Глубокие морщины избороздили высокий лоб... Бывает, что молодые люди врезывают в кору молодых деревьев имена, годы, отдельные слова. Когда деревья стареют, надписи эти все глубже и глубже чернеют в коре. Каждое имя это рассказ, каждый год - история, каждое отдельное слово - песня радости или горя. И глубокие морщины в этом высоком лбу говорили о том же.
Голос его был беззвучен, как у человека, долго говорившего среди бури, проносившейся над его головой. Лишь иногда прорывались грозные звуки, как отдаленные раскаты грома.
- Я пришел, - сказал он просто и спокойно: - попросить тебя передать русскому народу привет и благодарность. Мы так охотно сделали бы это сами{4}. А потом я порасскажу тебе кое-что. Ты поймешь тогда, что я хотел сказать, говоря, что я не писатель{5}.
Я жил счастливым человеком на своей ферму в Гонигспрейте. Шестнадцать сыновей и дочерей составляли мою радость и гордость. Я не был честолюбив и держался в стороне от политической сутолоки. Но я жил в тесной связи со своим народом, любя всей душой свою свободную Оранжевую республику, которая не даром носила имя "Оранской", этого покрова и защиты моих предков гугенотов и гёзов.
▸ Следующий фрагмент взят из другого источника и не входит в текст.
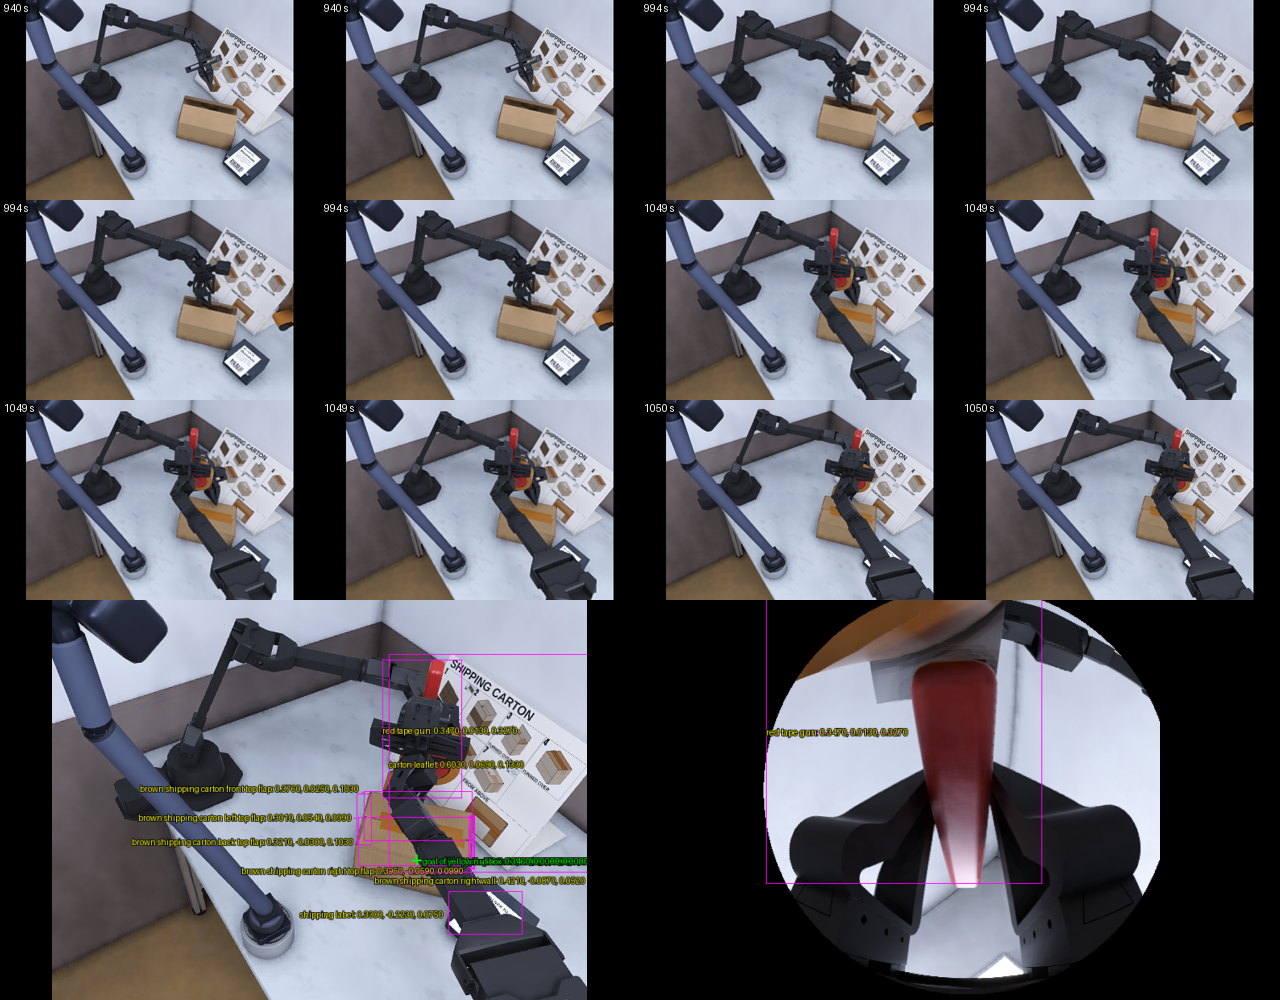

Теперь я бедняк. Дом мой сожжен, страна разорена, стада уничтожены. Женя моя с детьми скитались долго-долго, пока ее, наконец, взяли в плен, и не выпускали, потому. что она была моя жена. Смерть скосила многих их милых мне. А моя страна, моя отчизна!.. Я все похоронил, мою любовь, мою гордость, мою будущность. Вот как это произошло.
И он начал рассказ просто, без прикрас, как он говорит и в книге. Но теперь я все понял. Под впечатлением его личности мне все стало ясно.
Он продолжал рассказ. По временам он останавливался, устремлял взор в темноту и проводил рукой по глазам. Мозолистая рука была влажна. Иногда очи его как бы уходили в глазные впадины, и в глубине клокотало что-то. Мне чудились отзвуки далекой грозы. Чело омрачилось как бы от сильной внутренней боли. И крепкое тело дрожало и трепетало, как в лихорадке. Он покрыл лицо руками и умолк. Все было тихо. Молча встал он. Я был один.
И снова я взял рукопись. Другими глазами, однако, читал я ее теперь. Я понял, что эта не книга в обыкновенном смысле слова. Чтобы оценить ее, надо проникнуться личностью самого Девета, уяснить себе его нравственный облик. Надо понять это снисхождение и моральную высоту, с которой оно во враге всегда видит человека, эту чарующую простоту, когда он двумя-тремя словами говорит о факте, который мог бы прославить целую армию. Этот герой набрасывает покров на собственные подвиги, чтобы выдвинуть мужество других. С детскою наивностью удивляется он, как можно вести войну "таким образом". Непоколебимая воля уживается в нем с сердечною теплотой, железная энергия с добровольным подчинением такому человеку, как Штейн. Для того, кто прочтет книгу таким образом вместе с Деветом, он станет палимпсестом, в котором из-под видимых письмен выступят невидимые.
И их то мы и должны читать. Девет поведает нам о глубокой, жгучей боли, вызываемой изменой братьев и малодушием бюргеров, но, с другой стороны, и об этой непоколебимой вере в Бога: "Наша борьба - это борьба веры, и именно поэтому мы не можем прекратить ее; разве не все равно - роем ли мы могилу самим себе или свободе?"
Это книга слез, но и книга грозного обвинения против цивилизации, против извращенного христианства, наряду с которыми мрут 20,000 беззащитных женщин и детей. Прокурором человечества является этот фермер из Гонигспрайта, который возрождает страшное обвинение против всей Европы!.. И в то же время это человек, который еще дождется своего Гомера, своего Бояна, который воспоет на весь мир вещие песни о его подвигах.
Какое влияние будет иметь эта книга? Мне сдается, что мысли, в ней заключающиеся, напоминают древние статуи Будды на острове Ява. В течение столетий они покоятся в земле, и равнодушная толпа проходит по ним. Но вот пытливый исследователь раскапывает их, и снова сияют они яркою красою.
Может быть, и наше мелочное время вскоре затянет мысли света слоем песка и тины. Но и течения, по милости Божией, меняются. У людей, подобных Девету течет в жилах пророческая кровь.
Дух земли говорит в "Фаусте" Гёте:
"Так на станке проходящих веков
Тку я живую одежду богов"
Наступают времена, когда и лаковые полусапожки попирают одежду богов, именуемую справедливостью и любовью, рвут и оскверняют эту одежду. Тогда являются новые пророки и вновь возобновляют старую борьбу, и ткут новую одежду, наименование которой, остается незыблемым: справедливость и любовь!